Issues can occur at any level of this clever system, and dysfunction within the pelvic floor muscles can cause changes to your bowel function. If you experience changes or struggles with pooing, then it is worth considering whether your pelvic floor is functioning as well as it can. Creating good bowel habits can help this muscle function better (see below), as can doing regular pelvic floor exercises."
5 tweaks you can make to your toilet habits to help you poo more comfortably
When we poo, we often need a small rise in pressure in the abdomen (belly) to get the bowel motion started. This can be created through breath. It’s a good habit to have slow relaxed breathing when you’re on the toilet. Too much breath holding or straining when we are on the loo can actually lessen the power of the pelvic floor.
Try this tip the next time you are on the loo – lean forward onto your knees, take your hand and make a fist. Place your lips against your index finger and thumb and breathe into it as if you are blowing into a trumpet. Try three long breaths like this to initiate a poo and then continue until you are finished.
2. Step it up
Using a step or stool, raise your feet off the floor (so that you are in more of a squatting position) when sitting on the loo to help you achieve an optimal pooing position. By getting your knees above your hips you’ll help the muscles in your pelvic floor relax. If you don’t have a stool, a toilet roll under each foot will do the same job.
3. Fire up the natural urge to go
Most people poo in the morning thanks to the gastrocolic reflex, an involuntary action which moves food and waste through your gut in the morning and after meals. Certain habits can help you take advantage of this reflex, including:
- A hot drink first thing in the morning
- A substantial breakfast
- Giving yourself enough time in your morning routine to open your bowels rather than rushing off
Sitting on the loo even if you don’t have the urge can also stimulate your bowels to open. If you haven’t had a poo within a few minutes of sitting on the toilet, get up and return when you do get a natural urge to go.
4. Eat plenty of fibre
Fibre (found in foods like fruits, vegetables and wholemeal bread) is a great normaliser when it comes to pooing, helping with both hard and loose stools. You can learn more about fibre here.
5. Stop scrolling
The majority of Brits (57%) admit to using their phone on the toilet, but sitting on the loo for extended periods (think 10-15 minutes) isn’t recommended, because it may increase the risk of haemorrhoids, due to pooling of blood and increase pressure in your rectum and anus. If you haven’t been able to poop within a few minutes, get up and do something else then return when the urge returns.

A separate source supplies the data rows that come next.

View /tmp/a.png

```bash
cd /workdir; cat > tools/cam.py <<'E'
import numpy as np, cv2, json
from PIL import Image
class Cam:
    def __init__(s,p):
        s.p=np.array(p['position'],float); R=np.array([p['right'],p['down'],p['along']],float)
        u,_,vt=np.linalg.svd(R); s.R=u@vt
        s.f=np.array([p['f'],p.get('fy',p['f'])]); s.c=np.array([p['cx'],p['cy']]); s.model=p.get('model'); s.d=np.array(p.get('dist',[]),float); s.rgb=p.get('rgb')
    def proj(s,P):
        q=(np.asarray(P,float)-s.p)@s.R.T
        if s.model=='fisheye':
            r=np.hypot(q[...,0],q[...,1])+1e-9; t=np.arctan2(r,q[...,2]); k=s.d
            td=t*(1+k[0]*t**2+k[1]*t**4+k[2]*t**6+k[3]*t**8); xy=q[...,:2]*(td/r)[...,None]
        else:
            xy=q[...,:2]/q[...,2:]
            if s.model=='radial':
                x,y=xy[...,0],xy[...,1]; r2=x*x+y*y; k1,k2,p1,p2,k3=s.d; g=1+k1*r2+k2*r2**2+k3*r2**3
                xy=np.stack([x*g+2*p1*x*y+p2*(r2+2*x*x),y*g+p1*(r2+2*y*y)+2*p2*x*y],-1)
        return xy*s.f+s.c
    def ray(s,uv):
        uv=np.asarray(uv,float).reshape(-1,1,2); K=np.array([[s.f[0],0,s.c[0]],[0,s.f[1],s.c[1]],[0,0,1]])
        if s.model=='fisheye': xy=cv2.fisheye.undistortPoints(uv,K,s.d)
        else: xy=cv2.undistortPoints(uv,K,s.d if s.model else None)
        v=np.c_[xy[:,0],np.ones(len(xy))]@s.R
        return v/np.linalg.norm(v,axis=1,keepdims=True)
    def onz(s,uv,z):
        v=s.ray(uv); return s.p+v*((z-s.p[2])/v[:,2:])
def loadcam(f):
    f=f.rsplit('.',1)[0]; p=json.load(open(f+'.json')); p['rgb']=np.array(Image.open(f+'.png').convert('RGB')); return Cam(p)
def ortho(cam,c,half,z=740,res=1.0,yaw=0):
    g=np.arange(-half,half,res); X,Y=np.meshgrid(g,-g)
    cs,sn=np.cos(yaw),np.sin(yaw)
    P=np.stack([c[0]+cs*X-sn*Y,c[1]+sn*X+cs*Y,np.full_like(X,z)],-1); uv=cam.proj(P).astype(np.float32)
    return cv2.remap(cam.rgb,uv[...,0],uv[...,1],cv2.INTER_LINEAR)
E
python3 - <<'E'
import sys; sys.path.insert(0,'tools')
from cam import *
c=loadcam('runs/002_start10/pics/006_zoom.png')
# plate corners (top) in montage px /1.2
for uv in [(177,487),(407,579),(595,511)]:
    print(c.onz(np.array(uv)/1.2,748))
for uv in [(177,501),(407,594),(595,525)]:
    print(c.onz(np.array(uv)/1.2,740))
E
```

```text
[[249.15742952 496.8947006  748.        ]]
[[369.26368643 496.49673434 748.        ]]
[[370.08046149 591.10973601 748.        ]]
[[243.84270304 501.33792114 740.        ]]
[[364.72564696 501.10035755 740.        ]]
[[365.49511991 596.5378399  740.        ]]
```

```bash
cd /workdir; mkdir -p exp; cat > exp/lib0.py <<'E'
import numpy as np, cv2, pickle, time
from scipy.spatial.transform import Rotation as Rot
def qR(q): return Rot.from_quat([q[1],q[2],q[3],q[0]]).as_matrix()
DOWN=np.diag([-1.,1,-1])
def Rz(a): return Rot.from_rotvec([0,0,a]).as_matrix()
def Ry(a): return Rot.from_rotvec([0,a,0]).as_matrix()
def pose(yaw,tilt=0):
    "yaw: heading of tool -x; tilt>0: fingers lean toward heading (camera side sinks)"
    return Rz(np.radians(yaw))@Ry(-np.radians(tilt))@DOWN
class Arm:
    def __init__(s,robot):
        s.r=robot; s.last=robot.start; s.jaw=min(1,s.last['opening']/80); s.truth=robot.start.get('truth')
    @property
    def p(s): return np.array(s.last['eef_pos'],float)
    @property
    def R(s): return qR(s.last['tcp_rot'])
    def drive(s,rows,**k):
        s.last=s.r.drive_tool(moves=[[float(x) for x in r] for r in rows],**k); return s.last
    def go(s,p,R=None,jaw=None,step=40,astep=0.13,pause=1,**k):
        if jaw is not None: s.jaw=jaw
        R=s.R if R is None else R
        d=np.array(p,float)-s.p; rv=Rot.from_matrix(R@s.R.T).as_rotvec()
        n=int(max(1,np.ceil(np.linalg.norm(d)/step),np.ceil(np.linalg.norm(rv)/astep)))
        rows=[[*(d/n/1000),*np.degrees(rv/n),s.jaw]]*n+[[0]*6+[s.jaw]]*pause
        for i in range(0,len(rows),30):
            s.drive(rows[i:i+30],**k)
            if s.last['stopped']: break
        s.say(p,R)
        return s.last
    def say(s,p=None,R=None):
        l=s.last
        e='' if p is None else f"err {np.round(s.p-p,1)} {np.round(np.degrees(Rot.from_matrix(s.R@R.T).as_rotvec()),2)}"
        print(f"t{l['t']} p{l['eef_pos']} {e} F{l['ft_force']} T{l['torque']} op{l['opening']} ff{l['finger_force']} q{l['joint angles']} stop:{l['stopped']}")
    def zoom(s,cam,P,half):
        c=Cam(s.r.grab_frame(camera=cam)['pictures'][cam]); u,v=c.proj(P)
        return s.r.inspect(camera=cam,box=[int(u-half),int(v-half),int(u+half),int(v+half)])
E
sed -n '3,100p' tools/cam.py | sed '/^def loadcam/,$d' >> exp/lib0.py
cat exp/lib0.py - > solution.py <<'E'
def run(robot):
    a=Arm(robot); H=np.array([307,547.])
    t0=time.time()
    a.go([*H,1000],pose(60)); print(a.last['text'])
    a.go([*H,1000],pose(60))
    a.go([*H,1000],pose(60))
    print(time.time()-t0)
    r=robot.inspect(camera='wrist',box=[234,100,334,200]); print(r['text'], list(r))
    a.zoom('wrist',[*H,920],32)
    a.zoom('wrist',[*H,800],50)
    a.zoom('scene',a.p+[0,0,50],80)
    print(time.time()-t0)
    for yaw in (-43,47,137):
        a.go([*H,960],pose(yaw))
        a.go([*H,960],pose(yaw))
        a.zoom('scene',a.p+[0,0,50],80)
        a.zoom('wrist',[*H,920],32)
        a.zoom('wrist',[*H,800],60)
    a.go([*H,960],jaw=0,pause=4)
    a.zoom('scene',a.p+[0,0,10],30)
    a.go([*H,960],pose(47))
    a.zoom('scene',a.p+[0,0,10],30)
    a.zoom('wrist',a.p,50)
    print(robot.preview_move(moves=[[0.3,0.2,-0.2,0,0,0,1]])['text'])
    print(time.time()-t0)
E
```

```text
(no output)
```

When to seek help from your doctor
Remember that you won’t have the same type of poo every day and that’s OK. In many cases changes in poo are down to changes in lifestyle or circumstances. A long flight may leave you constipated, drinking a lot of alcohol can trigger loose poo. In these examples (and there are many more), symptoms and changes in your poo will be temporary.
However, if you’re experiencing gut symptoms or changes in poo that persist for longer than a couple of weeks, it’s important to chat with your GP, so that they check there’s no underlying cause.